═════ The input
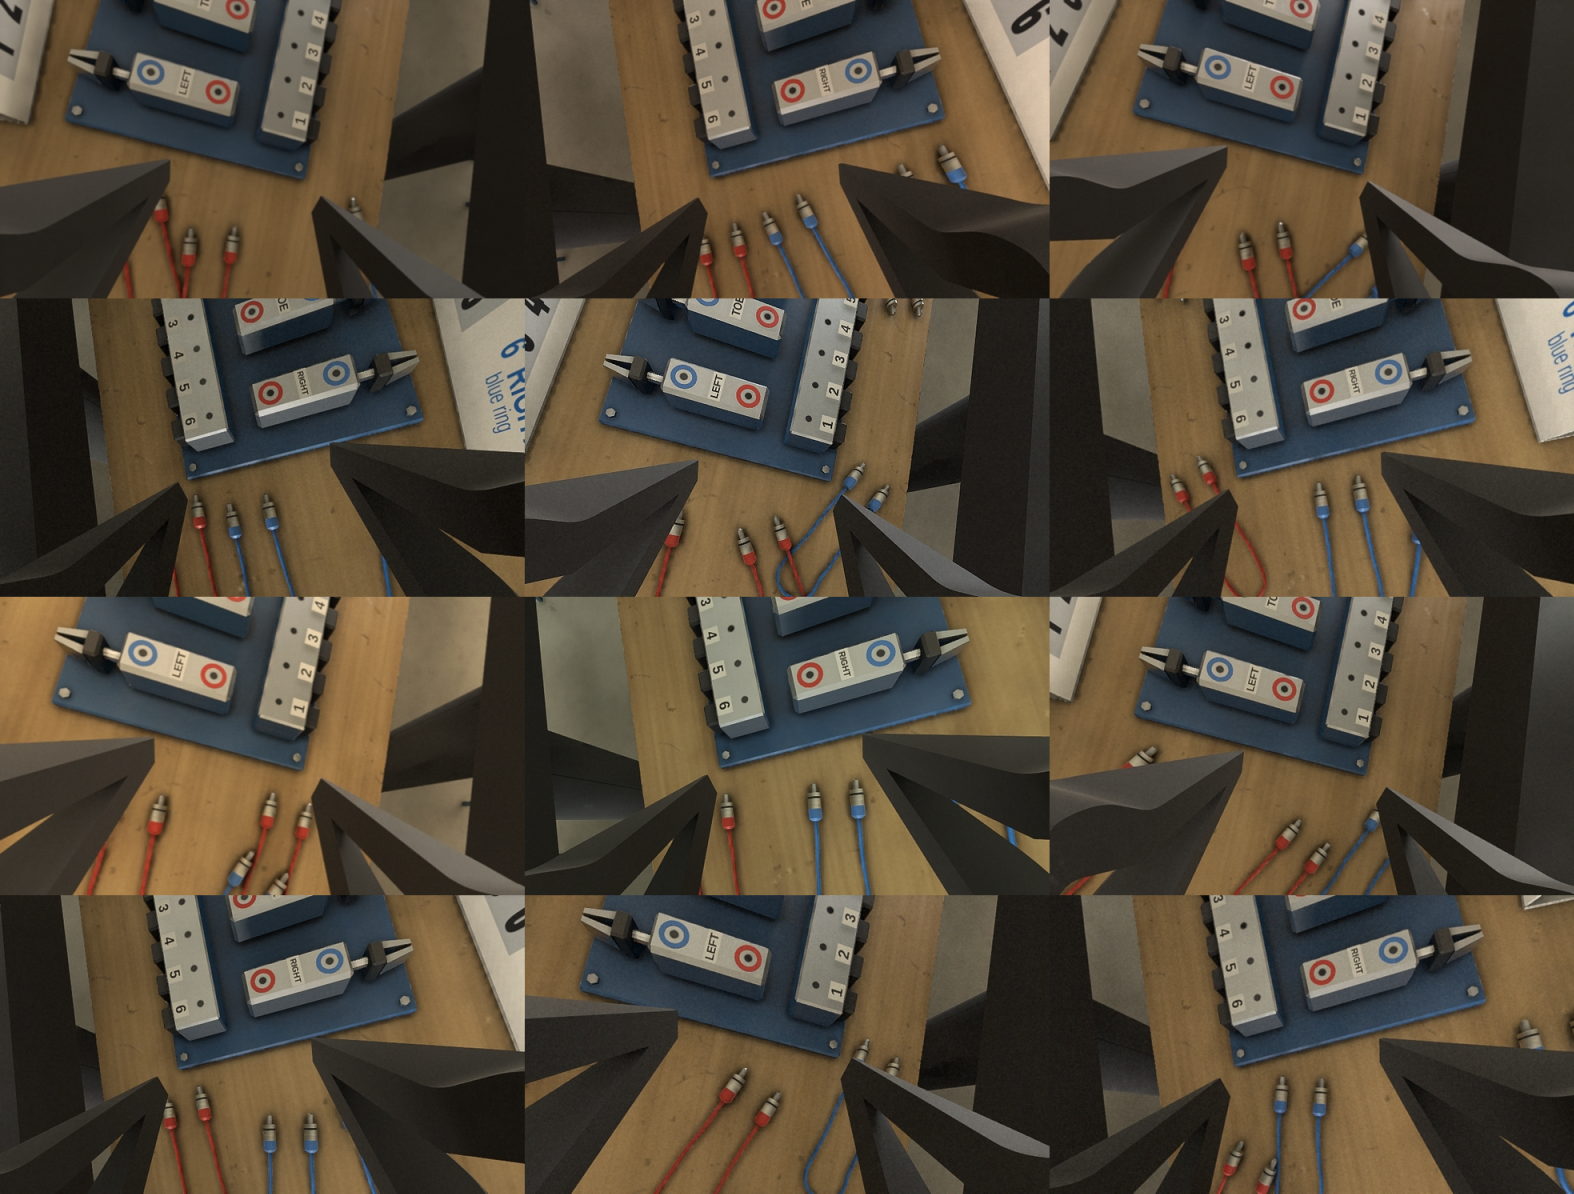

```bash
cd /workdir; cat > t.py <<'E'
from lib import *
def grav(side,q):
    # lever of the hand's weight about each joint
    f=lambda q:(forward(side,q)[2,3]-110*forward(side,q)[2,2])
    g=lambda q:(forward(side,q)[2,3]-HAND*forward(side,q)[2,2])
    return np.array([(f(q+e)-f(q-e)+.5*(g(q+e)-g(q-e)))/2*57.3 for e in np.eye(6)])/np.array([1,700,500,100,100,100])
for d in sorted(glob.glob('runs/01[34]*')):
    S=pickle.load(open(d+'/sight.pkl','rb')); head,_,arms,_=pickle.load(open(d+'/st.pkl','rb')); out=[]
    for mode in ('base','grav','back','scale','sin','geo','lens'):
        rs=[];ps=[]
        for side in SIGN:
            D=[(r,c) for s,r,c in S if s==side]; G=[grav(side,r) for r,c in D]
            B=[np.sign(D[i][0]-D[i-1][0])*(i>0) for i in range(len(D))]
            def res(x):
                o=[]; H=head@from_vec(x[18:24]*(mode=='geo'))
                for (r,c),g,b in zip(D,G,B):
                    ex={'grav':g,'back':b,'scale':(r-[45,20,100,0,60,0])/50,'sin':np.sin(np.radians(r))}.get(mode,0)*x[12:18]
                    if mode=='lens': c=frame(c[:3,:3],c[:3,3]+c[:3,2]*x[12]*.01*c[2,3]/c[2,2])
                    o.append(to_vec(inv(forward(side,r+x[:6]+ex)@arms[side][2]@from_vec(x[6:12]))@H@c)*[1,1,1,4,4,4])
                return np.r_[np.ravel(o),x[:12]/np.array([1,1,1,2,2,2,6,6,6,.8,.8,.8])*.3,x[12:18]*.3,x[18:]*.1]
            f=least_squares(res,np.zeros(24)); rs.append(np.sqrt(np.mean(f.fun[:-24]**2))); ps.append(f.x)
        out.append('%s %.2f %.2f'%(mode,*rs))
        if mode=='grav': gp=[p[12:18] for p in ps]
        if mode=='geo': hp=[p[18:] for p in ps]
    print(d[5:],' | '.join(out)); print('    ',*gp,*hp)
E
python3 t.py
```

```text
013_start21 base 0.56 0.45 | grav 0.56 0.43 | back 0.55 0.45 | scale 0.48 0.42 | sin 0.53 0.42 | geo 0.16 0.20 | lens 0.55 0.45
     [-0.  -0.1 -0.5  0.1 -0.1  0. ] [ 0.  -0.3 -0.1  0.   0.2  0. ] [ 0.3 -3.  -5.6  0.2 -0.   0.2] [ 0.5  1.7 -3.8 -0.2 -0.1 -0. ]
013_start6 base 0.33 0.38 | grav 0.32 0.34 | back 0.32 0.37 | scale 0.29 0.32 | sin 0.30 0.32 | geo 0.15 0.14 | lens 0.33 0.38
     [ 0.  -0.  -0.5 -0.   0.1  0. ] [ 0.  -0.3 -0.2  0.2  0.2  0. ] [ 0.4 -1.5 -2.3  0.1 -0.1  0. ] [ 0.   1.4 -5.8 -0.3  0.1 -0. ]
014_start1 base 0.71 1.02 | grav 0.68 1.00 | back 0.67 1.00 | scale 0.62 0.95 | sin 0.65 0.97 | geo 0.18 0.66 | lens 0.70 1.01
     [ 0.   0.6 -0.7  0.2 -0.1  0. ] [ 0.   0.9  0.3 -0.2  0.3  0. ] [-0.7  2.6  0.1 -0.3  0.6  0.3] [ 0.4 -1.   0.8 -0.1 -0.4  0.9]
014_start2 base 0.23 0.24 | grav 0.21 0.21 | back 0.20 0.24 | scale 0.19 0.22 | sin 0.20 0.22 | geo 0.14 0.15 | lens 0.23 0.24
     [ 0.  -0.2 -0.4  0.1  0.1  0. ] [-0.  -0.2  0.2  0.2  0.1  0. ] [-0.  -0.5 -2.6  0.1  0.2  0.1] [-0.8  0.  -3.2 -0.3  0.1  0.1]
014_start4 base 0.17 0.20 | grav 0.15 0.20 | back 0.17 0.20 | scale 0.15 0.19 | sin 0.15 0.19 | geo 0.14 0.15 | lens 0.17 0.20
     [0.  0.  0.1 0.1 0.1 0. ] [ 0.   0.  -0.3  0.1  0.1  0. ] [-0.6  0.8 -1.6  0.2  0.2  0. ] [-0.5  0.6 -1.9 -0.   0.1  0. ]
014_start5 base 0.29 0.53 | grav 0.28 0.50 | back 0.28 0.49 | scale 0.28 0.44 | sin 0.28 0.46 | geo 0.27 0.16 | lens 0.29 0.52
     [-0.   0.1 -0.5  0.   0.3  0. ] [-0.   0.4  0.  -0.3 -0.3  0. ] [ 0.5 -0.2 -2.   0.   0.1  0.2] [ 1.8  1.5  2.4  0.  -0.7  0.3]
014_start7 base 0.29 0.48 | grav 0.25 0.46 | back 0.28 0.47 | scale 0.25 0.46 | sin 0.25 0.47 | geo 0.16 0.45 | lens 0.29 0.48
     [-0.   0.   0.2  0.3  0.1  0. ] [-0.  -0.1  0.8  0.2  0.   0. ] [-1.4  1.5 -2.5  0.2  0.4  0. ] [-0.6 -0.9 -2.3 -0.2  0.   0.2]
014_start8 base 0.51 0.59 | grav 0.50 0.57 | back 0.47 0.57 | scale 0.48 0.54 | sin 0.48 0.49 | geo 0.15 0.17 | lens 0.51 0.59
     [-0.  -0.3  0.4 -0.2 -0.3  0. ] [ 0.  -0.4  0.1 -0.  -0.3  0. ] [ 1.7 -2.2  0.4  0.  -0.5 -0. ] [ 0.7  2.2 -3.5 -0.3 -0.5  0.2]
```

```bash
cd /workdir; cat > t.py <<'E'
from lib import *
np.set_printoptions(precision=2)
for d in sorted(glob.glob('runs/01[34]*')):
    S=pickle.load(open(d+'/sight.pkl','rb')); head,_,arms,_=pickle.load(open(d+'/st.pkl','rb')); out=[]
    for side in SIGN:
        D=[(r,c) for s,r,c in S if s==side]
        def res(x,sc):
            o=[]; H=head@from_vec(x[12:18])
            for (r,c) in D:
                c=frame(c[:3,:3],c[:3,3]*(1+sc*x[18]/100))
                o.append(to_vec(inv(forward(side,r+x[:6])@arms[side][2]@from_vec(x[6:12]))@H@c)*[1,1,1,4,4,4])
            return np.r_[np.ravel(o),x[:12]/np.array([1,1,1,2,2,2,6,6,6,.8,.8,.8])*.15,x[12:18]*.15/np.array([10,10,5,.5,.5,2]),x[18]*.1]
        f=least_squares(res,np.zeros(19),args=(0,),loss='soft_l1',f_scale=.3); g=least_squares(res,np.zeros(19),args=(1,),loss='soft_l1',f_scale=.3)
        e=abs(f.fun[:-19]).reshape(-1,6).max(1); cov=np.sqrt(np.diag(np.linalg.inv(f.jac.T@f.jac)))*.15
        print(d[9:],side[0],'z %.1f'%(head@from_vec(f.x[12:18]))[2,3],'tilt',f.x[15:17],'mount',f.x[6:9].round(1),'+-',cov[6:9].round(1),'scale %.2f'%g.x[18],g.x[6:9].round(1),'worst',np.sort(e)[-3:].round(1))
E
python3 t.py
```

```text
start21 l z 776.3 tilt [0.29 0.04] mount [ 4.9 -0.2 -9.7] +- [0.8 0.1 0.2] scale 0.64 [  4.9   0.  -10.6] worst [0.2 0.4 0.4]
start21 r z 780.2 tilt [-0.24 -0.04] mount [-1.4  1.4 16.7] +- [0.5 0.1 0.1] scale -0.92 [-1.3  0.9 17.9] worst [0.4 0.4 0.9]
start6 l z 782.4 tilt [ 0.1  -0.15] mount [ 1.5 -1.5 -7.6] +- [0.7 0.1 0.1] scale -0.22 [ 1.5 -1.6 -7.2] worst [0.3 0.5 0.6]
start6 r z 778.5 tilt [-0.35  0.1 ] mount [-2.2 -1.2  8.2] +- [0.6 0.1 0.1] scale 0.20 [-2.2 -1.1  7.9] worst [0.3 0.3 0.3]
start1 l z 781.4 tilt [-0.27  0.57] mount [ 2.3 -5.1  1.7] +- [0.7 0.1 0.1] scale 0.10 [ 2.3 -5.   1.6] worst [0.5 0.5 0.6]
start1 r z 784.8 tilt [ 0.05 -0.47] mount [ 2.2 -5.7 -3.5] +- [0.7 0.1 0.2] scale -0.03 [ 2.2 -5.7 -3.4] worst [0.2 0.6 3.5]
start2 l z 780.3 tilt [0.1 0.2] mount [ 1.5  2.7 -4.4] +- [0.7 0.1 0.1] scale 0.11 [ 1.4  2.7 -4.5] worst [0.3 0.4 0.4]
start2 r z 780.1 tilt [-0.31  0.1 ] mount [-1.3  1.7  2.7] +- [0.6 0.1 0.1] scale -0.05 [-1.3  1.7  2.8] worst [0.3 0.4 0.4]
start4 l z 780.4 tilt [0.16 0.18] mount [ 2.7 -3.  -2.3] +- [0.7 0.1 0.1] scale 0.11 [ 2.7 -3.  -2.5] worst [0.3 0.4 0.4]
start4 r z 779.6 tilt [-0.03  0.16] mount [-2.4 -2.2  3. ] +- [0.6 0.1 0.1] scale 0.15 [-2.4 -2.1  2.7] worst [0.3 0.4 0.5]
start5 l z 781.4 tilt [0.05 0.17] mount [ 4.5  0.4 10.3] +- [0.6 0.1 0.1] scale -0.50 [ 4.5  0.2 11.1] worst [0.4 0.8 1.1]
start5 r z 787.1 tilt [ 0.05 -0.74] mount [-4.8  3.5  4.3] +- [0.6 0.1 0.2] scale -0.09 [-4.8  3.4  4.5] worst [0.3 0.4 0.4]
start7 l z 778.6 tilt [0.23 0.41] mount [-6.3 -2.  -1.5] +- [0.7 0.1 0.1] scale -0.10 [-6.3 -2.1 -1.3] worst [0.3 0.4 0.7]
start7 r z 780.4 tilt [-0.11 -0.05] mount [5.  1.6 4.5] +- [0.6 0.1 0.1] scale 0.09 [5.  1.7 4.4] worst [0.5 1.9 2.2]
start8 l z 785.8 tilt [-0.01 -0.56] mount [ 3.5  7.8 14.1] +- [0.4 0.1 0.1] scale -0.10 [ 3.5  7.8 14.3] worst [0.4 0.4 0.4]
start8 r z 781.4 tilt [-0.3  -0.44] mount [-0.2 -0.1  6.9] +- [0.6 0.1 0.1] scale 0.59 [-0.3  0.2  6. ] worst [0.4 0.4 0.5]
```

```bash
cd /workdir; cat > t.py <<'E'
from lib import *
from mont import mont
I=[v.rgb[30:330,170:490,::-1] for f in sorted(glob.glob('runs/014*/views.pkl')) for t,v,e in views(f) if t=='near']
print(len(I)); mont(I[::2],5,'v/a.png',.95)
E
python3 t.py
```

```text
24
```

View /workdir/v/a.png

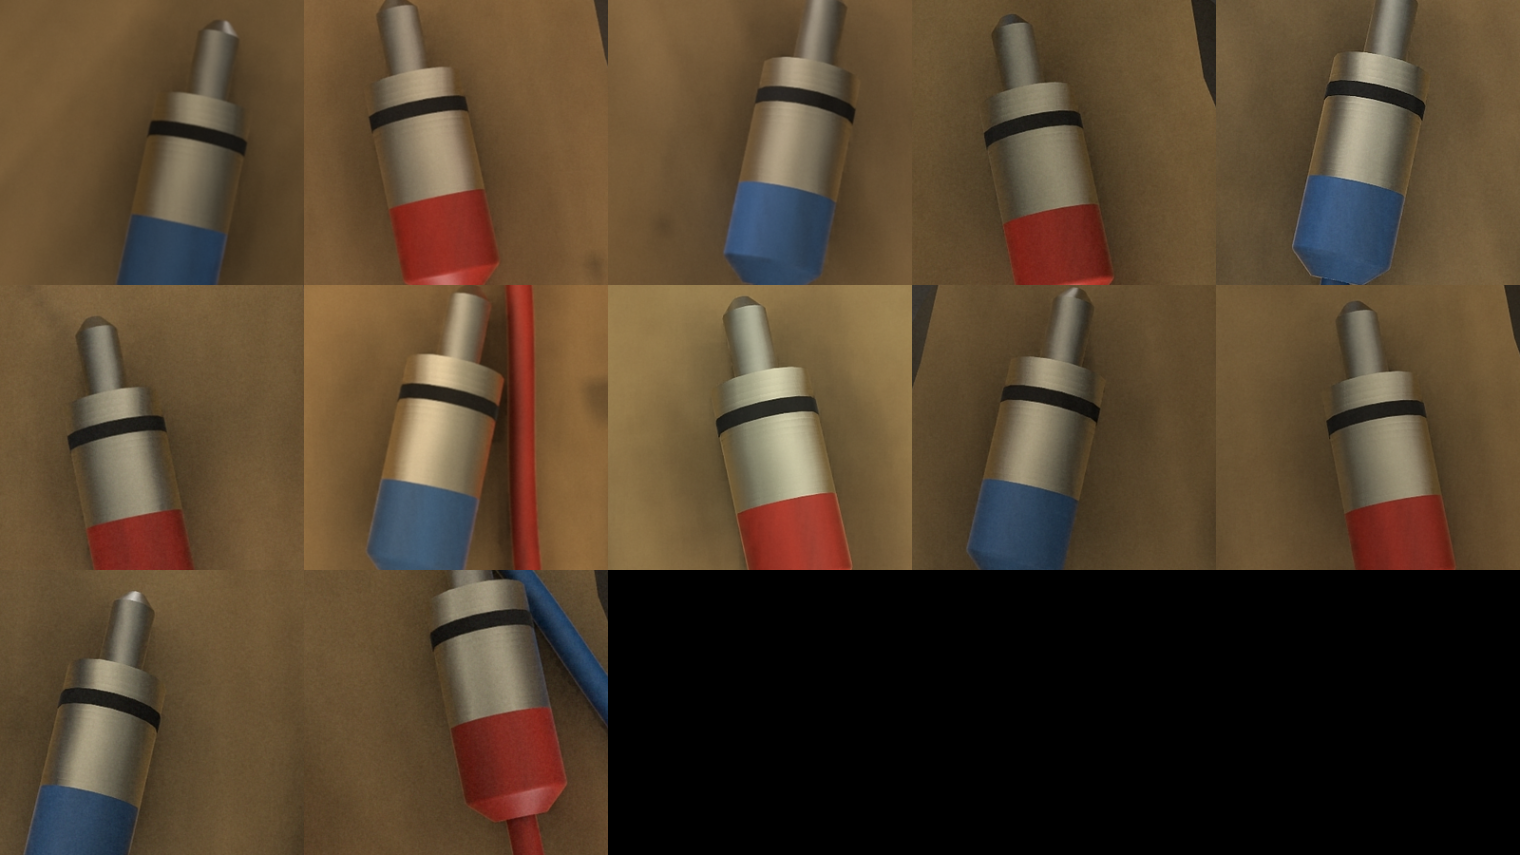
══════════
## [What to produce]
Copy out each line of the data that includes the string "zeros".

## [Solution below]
            f=least_squares(res,np.zeros(24)); rs.append(np.sqrt(np.mean(f.fun[:-24]**2))); ps.append(f.x)
        f=least_squares(res,np.zeros(19),args=(0,),loss='soft_l1',f_scale=.3); g=least_squares(res,np.zeros(19),args=(1,),loss='soft_l1',f_scale=.3)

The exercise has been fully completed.